12 Mr Pages, in his affidavit, says that having seen the running sheet he accepts that on 1 February 2011 he spoke to Detective Senior Constable Yuswak. Mr Pages says that he met with Detective Senior Constable Yuswak within 24 hours of that call and, if he had been requested, he would have handed over the CCTV footage. He does not say that he was asked to hand over the footage. Further, he does not say that he actually handed over the footage. Mr Pages goes on to say that he recalled that after the meeting on 1 February 2011, Detective Senior Constable Yuswak went on leave for three or four weeks. Mr Pages accepts that around 1 March 2011 he spoke to Detective Senior Constable Yuswak by telephone, but by then, he said, any CCTV footage of the inside of the nightclub would have been recorded over.
13 The effect of Sergeant Pheasant's affidavit is that there is no record of any CCTV footage of the incident being handed to the Albany Police by Mr Pages or anyone else.
14 There is clearly a factual dispute about whether there was a conversation between Mr Pages and Detective Senior Constable Yuswak on 1 February 2011 and a subsequent meeting. I note that Mr Pages does not unequivocally state he handed Detective Senior Constable Yuswak any CCTV footage of the incident. Issues of the credibility of Detective Senior Constable Yuswak and Mr Pages arise which cannot be resolved on the affidavits, and I have not been asked by the parties to hear oral evidence on the question.

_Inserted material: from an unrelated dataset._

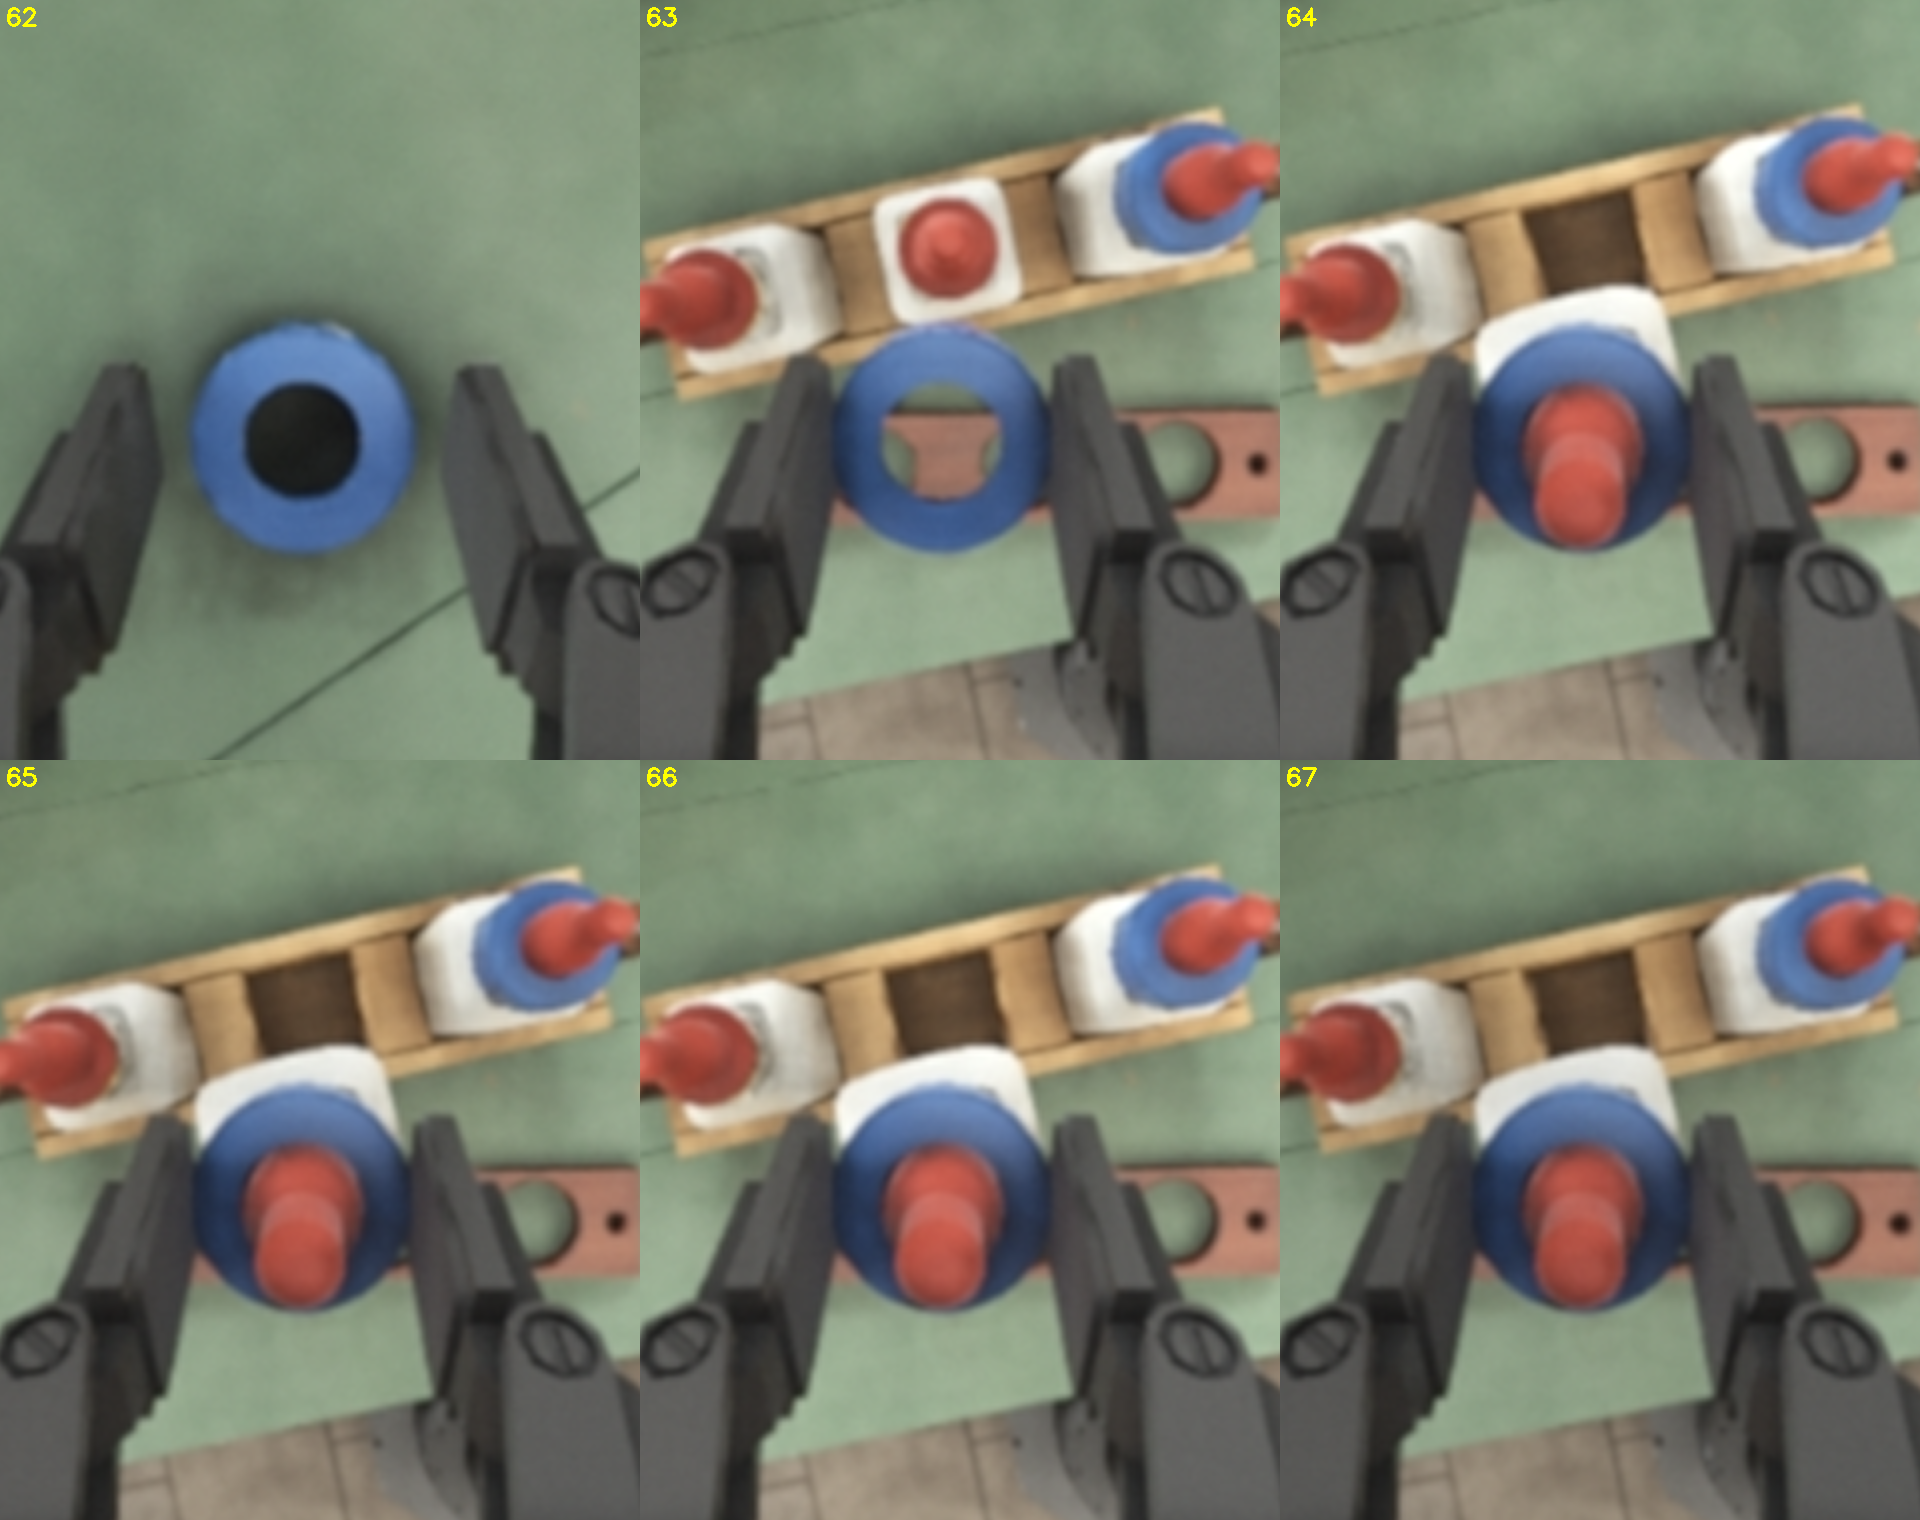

15 In these circumstances, it is not possible at this time to be satisfied that there has been a breach of a prosecutor's disclosure obligations. But even if there was, it is not clear how the CCTV footage would have affected the trial, and in particular, the conduct of the defence.
16 The evidence before me is to the effect that the CCTV cameras do not record what occurs on the dance floor. Mr Watters, counsel for the appellant, submitted that the vision could have been used to discredit the eyewitnesses to the incident, or to record the appellant leaving the nightclub before the incident is said to have occurred. These propositions, at the moment, are no more than assertions and cannot be sustained.
17 For these reasons, at the present time, I am not persuaded that draft ground 1 has strong prospects of success.
18 The second draft ground was not, in any way, developed before me. It is, in substance, an allegation of miscarriage of justice as a result of the incompetence of the appellant's trial counsel. There is no material to enable me to assess the strength of this ground.
19 The other aspect of the appellant's submission concerning exceptional circumstances is the alleged relatively short length of the sentence that has been imposed upon the appellant. The appellant's earliest date for release on parole is October 2014. If the appeal is proceeded with expeditiously, it will most likely be heard by the end of the year. The argument put on behalf of the appellant is that if that occurs, he will have served a substantial portion of the custodial part of his sentence, in which case, his appeal, if successful, will be rendered largely nugatory. I do not accept this submission. By December 2013, or thereabouts, the appellant will have served not yet half of his non-parole period. If his appeal succeeds, I do not think it can be said to have been largely or substantially nugatory.
20 To conclude then, I am not satisfied, at this stage, that exceptional circumstances exist that would justify a grant of bail, nor am I, in the circumstances, prepared to make an urgent appeal order. The order that I make is that the appellant's application for bail pending appeal, or, alternatively, an urgent appeal order dated 14 June 2013, is dismissed.